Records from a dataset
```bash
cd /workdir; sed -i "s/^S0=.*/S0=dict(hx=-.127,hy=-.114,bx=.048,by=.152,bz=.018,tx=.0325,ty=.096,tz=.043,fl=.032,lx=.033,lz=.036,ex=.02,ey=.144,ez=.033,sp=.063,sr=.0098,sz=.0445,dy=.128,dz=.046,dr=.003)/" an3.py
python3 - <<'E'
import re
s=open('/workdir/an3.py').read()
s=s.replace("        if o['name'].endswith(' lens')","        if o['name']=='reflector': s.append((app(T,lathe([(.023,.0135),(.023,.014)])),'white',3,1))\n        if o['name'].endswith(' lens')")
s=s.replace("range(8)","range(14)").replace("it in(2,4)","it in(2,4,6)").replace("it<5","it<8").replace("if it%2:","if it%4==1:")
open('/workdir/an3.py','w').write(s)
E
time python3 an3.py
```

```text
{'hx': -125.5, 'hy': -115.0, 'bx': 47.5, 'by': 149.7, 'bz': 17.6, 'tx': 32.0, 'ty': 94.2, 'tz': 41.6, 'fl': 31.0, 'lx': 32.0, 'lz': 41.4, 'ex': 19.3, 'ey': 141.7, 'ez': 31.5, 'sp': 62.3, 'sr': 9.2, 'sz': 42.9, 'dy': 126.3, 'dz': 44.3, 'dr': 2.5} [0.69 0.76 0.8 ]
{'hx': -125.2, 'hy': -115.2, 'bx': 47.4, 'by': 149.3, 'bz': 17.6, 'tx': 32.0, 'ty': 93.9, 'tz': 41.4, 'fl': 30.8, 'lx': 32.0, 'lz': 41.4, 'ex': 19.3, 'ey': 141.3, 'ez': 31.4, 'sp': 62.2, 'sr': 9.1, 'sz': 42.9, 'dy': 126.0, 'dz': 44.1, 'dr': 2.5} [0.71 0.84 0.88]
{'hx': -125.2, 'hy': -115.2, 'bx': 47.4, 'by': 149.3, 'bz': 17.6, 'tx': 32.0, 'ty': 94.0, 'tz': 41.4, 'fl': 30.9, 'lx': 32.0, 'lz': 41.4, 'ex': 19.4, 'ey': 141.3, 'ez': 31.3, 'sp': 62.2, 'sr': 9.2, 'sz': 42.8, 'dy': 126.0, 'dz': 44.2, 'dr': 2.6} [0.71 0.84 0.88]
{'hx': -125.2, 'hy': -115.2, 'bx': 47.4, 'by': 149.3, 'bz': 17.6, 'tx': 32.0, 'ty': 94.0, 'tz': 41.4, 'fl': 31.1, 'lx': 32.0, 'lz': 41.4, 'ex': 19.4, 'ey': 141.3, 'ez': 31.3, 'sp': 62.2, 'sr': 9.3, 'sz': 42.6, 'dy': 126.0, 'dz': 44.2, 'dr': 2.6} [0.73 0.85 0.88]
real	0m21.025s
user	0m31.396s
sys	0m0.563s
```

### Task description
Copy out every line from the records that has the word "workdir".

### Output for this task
cd /workdir; sed -i "s/^S0=.*/S0=dict(hx=-.127,hy=-.114,bx=.048,by=.152,bz=.018,tx=.0325,ty=.096,tz=.043,fl=.032,lx=.033,lz=.036,ex=.02,ey=.144,ez=.033,sp=.063,sr=.0098,sz=.0445,dy=.128,dz=.046,dr=.003)/" an3.py
s=open('/workdir/an3.py').read()
open('/workdir/an3.py','w').write(s)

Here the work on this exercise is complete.